I wrote the paragraph above on Friday, and on Saturday I found this article about porn addiction by Julia Medew (of course) in The Age (of course).  Some experts estimate… some doctors believe… a growing number of sexologists have reported…  This is a Fox News version of health reporting.  All the ingredients you need to write that story are there:

  • A factoid: one in ten people who use porn becomes addicted, apparently.
  • Some human colour: “Like most men, Hugh Martin’s first encounter with porn was accidental.”
  • An expert opinion: “A leading sex therapist” says “I believe the brain is plastic”.

For all we know, Medew shopped around any number of academics looking for a quote to fit her hackneyed angle, and all of them, perhaps wisely, refused to provide one, or gave one that didn’t fit the narrative and so didn’t get a mention.

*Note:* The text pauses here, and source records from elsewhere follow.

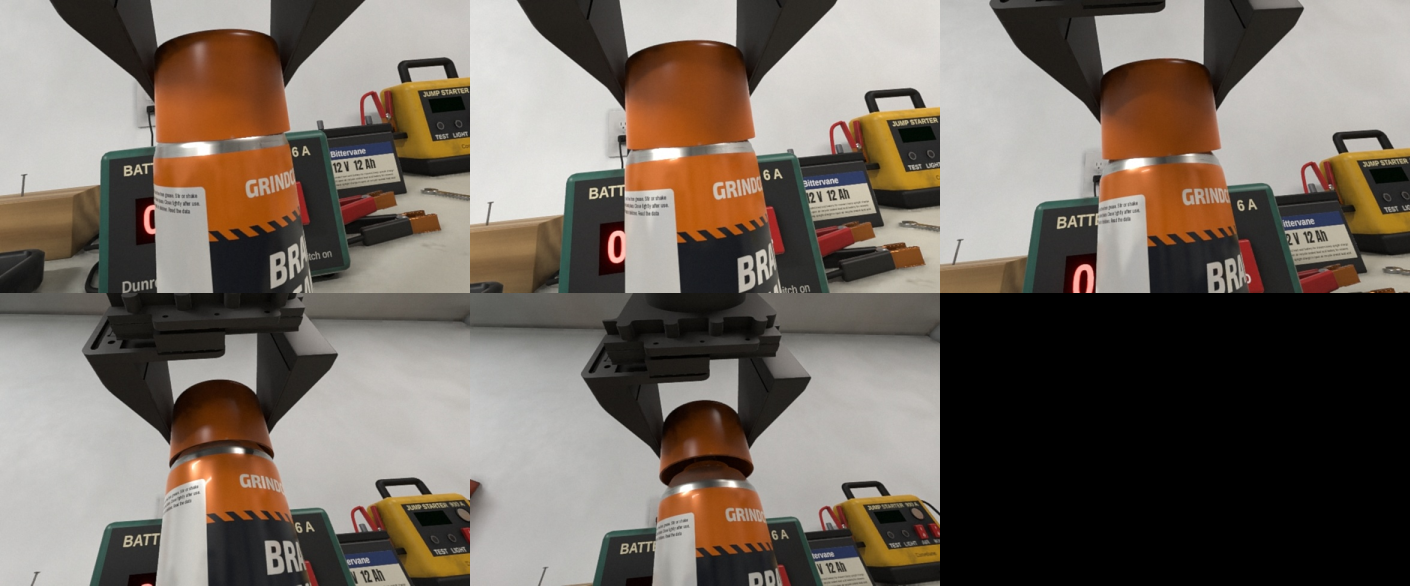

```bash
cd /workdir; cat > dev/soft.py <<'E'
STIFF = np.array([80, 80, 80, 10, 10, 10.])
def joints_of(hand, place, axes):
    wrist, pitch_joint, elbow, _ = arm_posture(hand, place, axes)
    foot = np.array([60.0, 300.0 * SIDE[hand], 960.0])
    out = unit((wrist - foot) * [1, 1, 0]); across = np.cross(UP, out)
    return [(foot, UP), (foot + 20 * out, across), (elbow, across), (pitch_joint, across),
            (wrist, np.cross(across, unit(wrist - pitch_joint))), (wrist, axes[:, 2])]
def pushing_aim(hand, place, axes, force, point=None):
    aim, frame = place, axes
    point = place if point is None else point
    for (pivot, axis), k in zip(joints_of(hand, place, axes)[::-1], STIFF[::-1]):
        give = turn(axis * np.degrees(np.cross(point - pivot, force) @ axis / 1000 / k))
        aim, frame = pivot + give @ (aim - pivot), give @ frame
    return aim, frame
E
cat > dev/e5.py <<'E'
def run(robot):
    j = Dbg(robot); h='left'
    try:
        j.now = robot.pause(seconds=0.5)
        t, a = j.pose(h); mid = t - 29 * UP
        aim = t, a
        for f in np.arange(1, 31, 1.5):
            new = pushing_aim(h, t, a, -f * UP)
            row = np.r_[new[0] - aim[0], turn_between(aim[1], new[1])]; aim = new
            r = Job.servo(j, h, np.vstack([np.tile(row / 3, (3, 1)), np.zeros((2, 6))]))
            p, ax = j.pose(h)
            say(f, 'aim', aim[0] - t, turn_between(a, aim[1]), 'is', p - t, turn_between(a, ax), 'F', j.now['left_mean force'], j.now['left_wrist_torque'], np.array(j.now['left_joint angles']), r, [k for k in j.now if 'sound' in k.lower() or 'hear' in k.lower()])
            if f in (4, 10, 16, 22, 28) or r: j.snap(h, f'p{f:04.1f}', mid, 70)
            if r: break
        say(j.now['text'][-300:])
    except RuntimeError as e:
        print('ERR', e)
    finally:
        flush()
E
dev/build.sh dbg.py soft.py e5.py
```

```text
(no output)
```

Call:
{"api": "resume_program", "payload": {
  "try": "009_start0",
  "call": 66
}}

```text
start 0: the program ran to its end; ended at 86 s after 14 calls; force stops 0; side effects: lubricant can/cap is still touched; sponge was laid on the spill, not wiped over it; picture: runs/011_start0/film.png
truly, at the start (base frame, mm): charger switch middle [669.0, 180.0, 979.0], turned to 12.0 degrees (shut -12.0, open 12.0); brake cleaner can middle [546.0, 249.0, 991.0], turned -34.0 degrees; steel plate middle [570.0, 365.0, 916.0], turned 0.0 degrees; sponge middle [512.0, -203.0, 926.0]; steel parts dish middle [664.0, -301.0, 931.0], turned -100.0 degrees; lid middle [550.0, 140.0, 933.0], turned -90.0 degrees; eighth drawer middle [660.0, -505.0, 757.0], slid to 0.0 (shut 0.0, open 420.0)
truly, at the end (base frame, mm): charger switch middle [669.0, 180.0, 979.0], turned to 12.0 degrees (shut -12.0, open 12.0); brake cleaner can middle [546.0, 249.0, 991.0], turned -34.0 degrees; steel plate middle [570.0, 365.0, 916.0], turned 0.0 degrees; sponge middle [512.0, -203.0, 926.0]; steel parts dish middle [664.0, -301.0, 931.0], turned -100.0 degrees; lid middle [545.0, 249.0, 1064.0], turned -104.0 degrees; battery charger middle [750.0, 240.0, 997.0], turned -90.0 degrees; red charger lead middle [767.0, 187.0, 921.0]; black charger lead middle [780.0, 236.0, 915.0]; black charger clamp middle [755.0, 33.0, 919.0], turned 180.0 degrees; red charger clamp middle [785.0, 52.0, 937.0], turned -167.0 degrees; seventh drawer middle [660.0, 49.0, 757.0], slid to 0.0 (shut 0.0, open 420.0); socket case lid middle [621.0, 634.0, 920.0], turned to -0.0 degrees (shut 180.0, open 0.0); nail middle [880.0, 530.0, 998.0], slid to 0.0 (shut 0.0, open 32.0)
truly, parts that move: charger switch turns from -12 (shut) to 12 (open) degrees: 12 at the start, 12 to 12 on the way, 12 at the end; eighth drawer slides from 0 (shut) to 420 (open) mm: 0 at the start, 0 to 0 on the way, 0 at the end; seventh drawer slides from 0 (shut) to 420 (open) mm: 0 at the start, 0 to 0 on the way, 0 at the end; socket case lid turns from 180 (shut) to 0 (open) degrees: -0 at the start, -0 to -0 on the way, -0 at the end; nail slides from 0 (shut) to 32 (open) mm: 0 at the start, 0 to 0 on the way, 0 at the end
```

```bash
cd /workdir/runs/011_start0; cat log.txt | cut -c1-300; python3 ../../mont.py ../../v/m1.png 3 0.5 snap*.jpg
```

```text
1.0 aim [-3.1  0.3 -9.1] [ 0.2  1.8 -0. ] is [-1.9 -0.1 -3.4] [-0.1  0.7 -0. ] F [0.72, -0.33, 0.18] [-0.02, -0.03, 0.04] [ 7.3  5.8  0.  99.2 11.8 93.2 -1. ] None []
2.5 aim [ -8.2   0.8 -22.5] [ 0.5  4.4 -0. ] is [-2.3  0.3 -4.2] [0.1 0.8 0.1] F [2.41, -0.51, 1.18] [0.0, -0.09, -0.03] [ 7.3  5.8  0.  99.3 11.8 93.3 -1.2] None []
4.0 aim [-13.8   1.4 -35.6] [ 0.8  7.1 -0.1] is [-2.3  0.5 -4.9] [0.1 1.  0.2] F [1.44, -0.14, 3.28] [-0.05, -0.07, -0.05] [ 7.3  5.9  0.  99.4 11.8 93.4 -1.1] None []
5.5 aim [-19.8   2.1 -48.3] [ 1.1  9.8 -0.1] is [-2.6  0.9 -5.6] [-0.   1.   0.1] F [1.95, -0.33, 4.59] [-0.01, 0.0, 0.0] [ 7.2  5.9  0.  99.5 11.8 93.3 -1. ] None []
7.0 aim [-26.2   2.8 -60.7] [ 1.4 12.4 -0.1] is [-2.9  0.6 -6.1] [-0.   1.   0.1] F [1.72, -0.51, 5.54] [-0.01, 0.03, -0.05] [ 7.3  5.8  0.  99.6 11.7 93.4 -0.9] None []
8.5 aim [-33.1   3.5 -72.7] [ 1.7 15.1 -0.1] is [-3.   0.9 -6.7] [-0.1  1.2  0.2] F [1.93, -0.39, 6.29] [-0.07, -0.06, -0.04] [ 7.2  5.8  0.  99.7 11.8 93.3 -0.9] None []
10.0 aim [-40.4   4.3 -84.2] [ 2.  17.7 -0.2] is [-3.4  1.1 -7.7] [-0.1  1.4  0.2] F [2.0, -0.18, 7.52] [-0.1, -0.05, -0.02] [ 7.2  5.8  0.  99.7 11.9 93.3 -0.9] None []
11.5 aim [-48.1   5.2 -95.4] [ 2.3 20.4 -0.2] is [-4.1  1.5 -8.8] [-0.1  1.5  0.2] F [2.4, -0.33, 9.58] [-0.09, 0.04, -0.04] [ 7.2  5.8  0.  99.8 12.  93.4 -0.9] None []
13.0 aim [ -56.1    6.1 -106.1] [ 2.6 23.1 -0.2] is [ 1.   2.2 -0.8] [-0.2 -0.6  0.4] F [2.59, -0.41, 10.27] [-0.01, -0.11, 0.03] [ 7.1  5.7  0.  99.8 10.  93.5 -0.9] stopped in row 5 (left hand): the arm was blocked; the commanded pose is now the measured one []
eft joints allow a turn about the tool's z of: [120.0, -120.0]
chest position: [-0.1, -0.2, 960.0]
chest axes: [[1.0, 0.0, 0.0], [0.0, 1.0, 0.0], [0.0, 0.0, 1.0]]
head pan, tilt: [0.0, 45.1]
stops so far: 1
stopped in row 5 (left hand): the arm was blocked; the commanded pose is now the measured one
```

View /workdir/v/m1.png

For academics, engaging with the media around sex and sexuality must be incredibly frustrating.  There is no shortage of really shitty reporting about sex.  The challenge calls to mind a distinction made by de Certeau: elites have strategy, the rest of us have only tactics.  There is no ‘media strategy’ that will, once and for all, ‘address the problem’ of sex-negative media coverage.  That’s wishful thinking.

Instead, it’s like one big game of whack-a-mole, slapping down crappy articles with whatever works in the moment.  Thank goodness there’s nothing really serious at stake — just the future of comprehensive sex education in schools and policy support for frank, sexy HIV prevention campaigns.  It’s a game we need to get good at, and that will only happen when we get out on the field.